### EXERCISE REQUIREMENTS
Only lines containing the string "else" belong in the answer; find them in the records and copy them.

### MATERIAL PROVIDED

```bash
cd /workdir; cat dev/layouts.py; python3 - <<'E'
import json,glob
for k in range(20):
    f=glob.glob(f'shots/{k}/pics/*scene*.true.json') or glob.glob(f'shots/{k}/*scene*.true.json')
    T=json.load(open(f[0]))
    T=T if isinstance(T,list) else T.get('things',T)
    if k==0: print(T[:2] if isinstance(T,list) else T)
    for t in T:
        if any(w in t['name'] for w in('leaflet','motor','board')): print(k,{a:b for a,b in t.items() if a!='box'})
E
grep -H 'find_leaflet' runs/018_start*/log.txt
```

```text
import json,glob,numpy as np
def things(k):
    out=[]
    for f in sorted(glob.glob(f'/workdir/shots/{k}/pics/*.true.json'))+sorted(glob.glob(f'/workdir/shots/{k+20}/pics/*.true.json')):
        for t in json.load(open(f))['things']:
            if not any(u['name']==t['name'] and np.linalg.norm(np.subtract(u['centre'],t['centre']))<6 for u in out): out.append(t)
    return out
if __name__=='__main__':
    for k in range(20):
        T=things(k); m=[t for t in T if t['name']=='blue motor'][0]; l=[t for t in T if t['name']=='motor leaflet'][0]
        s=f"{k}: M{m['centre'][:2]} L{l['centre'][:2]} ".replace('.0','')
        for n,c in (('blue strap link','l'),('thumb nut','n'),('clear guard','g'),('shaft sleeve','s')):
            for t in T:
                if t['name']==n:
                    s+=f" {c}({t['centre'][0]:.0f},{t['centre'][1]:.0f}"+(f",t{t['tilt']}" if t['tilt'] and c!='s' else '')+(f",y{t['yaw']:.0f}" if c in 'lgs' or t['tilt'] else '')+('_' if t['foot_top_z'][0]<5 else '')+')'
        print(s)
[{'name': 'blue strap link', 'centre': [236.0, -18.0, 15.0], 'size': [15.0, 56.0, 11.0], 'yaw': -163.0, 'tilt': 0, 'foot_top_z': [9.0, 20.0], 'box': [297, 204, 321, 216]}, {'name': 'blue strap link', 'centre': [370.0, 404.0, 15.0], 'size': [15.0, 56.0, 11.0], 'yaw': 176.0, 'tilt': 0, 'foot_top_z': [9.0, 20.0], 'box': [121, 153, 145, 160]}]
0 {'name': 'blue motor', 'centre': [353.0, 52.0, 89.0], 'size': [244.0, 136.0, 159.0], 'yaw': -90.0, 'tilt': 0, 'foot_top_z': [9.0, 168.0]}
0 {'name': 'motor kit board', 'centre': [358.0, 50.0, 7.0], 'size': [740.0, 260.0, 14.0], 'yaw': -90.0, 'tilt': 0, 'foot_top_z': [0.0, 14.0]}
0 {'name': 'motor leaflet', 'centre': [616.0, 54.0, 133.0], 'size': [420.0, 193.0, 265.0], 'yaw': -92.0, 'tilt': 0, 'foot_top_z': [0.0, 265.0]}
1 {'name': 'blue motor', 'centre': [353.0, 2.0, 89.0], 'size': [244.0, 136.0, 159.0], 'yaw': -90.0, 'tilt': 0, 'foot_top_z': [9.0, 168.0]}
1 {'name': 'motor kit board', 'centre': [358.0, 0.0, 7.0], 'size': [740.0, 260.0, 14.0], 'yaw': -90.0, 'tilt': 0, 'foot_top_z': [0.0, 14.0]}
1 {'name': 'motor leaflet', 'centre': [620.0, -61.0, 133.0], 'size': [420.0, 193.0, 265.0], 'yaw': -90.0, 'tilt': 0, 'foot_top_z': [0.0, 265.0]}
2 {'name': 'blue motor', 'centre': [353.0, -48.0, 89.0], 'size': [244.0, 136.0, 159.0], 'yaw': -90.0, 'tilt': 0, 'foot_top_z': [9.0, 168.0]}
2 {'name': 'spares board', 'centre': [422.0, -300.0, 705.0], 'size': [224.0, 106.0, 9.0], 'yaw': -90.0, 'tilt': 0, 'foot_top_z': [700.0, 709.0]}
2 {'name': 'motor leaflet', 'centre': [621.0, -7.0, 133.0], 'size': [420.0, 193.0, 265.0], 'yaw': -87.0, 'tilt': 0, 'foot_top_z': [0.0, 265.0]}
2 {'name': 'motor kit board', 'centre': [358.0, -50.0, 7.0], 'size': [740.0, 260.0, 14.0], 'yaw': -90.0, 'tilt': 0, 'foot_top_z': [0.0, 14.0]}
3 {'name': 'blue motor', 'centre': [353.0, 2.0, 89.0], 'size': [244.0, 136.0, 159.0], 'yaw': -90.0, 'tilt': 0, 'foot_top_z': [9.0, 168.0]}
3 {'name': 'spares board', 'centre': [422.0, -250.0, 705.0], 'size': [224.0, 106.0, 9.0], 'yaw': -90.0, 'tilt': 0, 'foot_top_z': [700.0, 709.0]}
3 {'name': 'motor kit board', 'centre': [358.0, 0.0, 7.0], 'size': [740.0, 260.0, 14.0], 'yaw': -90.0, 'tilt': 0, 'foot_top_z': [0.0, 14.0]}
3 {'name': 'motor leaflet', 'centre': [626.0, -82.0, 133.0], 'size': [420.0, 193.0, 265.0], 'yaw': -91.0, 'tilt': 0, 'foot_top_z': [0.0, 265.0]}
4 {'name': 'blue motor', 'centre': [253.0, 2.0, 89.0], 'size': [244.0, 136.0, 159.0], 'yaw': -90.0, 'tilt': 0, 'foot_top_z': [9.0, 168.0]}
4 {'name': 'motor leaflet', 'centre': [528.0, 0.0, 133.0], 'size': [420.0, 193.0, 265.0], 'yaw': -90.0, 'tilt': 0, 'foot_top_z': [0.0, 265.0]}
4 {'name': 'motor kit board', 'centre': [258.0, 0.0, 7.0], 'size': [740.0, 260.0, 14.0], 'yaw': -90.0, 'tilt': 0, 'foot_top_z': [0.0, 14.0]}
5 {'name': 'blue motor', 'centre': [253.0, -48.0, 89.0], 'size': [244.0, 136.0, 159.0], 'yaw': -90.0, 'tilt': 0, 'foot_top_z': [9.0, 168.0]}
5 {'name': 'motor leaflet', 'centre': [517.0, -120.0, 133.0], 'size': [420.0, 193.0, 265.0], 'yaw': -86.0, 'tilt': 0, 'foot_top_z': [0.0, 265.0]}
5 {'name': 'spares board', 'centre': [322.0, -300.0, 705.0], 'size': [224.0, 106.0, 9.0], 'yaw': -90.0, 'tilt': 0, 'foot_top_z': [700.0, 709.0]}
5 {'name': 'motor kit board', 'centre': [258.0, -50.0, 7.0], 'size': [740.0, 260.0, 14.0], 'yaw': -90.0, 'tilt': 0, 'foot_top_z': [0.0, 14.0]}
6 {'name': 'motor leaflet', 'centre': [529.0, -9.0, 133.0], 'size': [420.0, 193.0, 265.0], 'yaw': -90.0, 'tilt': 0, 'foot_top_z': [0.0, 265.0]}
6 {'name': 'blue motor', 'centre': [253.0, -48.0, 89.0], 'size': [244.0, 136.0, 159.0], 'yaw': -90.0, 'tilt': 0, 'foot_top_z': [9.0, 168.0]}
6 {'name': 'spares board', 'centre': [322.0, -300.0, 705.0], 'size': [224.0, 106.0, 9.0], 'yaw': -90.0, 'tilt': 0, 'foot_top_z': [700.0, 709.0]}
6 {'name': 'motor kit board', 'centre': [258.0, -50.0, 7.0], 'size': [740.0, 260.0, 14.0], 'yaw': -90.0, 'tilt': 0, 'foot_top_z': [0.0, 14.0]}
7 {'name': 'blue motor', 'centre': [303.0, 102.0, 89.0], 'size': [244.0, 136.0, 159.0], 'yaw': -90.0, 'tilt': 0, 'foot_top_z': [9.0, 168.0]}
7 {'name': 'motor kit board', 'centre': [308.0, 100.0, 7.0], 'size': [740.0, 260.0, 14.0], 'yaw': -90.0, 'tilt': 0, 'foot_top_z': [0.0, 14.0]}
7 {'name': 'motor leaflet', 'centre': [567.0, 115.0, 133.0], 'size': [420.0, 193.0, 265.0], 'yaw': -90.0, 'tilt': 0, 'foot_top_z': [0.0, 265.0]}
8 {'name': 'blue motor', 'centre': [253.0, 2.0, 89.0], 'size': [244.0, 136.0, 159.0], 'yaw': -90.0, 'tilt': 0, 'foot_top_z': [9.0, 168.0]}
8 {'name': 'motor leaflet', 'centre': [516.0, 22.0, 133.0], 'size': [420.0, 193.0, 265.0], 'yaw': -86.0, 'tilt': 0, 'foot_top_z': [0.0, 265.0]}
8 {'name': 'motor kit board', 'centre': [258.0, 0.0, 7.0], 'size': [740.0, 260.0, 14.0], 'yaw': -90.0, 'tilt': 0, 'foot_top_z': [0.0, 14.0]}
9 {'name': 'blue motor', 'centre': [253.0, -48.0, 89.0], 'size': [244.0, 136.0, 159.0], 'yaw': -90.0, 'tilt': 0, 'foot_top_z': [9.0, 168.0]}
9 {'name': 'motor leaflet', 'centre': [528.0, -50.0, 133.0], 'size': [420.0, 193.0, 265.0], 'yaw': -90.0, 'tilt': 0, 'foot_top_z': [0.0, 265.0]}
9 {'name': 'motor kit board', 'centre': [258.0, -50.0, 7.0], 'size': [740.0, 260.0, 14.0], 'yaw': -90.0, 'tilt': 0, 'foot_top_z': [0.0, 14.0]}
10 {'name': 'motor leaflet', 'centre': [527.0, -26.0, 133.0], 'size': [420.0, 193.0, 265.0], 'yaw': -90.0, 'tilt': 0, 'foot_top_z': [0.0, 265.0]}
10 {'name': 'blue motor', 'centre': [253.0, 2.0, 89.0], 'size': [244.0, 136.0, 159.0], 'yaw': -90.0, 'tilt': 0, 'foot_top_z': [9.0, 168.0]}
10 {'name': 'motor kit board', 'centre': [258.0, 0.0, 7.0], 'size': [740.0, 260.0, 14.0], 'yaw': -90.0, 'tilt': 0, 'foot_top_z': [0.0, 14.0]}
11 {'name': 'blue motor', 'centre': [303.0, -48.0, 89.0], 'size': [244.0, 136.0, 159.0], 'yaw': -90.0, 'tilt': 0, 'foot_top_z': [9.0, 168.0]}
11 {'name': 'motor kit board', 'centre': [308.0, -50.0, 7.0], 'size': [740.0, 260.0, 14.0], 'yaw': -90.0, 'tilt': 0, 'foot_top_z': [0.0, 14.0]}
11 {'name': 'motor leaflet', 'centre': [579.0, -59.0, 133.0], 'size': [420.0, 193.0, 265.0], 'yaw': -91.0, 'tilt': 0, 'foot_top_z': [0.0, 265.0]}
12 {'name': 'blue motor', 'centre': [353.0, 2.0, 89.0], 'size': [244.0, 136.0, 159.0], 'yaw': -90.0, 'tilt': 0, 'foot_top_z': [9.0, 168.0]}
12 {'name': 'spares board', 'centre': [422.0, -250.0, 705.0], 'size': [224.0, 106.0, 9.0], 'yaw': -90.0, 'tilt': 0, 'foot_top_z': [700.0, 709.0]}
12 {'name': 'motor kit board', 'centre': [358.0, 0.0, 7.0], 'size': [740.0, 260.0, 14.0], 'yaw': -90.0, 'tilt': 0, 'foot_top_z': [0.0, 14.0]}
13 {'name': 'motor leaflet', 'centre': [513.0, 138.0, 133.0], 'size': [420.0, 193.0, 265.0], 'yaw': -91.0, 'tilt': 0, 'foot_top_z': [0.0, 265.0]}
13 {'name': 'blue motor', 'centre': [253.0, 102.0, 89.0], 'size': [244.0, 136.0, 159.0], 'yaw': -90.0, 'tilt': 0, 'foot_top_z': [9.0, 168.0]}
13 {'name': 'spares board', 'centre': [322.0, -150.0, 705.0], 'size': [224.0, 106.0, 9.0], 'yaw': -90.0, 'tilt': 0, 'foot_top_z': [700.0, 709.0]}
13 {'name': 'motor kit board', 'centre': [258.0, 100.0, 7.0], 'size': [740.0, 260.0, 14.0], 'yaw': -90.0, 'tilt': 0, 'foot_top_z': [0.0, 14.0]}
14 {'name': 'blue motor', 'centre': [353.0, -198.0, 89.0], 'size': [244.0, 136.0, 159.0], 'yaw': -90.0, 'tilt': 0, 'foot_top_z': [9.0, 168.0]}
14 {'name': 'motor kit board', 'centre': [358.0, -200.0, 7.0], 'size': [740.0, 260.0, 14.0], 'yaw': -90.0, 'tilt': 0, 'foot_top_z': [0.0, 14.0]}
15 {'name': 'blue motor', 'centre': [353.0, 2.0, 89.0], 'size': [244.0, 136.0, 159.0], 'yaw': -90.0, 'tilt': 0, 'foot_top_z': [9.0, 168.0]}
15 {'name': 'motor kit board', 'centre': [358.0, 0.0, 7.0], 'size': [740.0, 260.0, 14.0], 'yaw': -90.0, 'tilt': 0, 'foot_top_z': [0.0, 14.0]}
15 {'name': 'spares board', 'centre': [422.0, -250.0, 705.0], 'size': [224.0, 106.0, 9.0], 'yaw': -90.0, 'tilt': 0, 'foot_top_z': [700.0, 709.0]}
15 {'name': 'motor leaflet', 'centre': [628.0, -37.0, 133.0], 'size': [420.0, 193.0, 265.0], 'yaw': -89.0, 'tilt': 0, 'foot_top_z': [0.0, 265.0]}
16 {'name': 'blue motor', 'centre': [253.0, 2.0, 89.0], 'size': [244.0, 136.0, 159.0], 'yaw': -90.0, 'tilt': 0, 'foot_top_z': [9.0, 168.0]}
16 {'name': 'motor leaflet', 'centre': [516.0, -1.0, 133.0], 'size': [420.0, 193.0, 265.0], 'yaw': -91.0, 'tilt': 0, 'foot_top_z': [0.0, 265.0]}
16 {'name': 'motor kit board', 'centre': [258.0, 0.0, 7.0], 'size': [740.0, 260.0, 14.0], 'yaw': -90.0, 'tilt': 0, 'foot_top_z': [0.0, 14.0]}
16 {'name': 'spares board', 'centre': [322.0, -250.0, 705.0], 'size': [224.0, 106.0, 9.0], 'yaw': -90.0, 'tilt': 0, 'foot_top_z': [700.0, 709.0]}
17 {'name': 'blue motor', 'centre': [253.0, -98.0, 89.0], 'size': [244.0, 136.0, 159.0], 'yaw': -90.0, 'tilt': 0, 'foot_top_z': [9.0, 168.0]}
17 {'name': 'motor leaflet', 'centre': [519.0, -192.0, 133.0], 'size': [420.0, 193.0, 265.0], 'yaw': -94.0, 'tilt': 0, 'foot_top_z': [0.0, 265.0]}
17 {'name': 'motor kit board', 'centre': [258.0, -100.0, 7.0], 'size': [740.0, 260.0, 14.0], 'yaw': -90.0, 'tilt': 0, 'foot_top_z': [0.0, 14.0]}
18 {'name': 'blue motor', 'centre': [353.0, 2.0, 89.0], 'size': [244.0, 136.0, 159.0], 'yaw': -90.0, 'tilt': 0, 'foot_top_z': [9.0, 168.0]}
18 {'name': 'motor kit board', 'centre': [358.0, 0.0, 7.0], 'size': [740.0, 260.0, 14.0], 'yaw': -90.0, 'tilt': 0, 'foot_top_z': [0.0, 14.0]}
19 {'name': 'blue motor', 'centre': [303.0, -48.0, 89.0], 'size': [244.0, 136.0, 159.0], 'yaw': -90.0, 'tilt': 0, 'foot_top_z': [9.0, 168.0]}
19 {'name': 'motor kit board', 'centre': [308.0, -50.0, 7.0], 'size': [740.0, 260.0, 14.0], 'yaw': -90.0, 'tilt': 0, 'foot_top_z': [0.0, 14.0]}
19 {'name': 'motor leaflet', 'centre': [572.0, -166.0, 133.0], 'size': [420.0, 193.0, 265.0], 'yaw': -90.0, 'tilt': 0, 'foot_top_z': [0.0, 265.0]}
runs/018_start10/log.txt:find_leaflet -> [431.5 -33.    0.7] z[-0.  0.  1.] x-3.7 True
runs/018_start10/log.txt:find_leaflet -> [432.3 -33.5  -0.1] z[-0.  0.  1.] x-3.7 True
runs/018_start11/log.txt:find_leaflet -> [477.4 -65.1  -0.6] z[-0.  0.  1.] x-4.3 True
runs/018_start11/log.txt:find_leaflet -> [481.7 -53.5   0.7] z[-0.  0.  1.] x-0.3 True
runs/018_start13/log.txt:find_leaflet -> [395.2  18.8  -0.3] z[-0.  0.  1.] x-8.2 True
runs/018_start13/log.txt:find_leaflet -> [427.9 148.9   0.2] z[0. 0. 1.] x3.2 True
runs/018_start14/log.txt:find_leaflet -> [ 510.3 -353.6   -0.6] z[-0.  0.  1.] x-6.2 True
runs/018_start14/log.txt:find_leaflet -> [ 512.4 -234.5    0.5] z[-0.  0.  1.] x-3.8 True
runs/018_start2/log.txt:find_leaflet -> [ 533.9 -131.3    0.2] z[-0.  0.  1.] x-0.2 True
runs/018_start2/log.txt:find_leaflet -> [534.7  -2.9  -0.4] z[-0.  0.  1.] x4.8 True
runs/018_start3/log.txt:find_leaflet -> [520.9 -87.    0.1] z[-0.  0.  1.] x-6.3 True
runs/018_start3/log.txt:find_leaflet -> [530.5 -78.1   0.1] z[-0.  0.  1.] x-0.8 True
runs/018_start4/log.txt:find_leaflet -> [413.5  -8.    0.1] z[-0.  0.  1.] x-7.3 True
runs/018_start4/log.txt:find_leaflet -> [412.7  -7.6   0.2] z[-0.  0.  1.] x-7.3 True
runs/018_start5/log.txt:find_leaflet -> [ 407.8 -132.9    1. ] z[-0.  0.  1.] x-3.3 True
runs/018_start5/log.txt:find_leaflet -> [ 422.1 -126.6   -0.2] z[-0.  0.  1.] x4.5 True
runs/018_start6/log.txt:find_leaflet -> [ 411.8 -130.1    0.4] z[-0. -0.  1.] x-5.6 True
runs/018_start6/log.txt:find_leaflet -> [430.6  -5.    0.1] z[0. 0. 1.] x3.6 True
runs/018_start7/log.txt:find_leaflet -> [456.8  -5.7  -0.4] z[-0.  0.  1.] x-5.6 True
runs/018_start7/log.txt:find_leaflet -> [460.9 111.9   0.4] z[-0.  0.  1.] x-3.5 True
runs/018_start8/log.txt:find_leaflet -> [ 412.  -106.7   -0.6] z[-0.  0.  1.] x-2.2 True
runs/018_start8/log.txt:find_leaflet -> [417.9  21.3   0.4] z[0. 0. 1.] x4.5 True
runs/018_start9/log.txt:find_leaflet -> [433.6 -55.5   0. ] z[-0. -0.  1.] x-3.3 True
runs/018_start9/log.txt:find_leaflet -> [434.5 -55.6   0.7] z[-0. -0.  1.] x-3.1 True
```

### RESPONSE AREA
    T=T if isinstance(T,list) else T.get('things',T)
    if k==0: print(T[:2] if isinstance(T,list) else T)
                    s+=f" {c}({t['centre'][0]:.0f},{t['centre'][1]:.0f}"+(f",t{t['tilt']}" if t['tilt'] and c!='s' else '')+(f",y{t['yaw']:.0f}" if c in 'lgs' or t['tilt'] else '')+('_' if t['foot_top_z'][0]<5 else '')+')'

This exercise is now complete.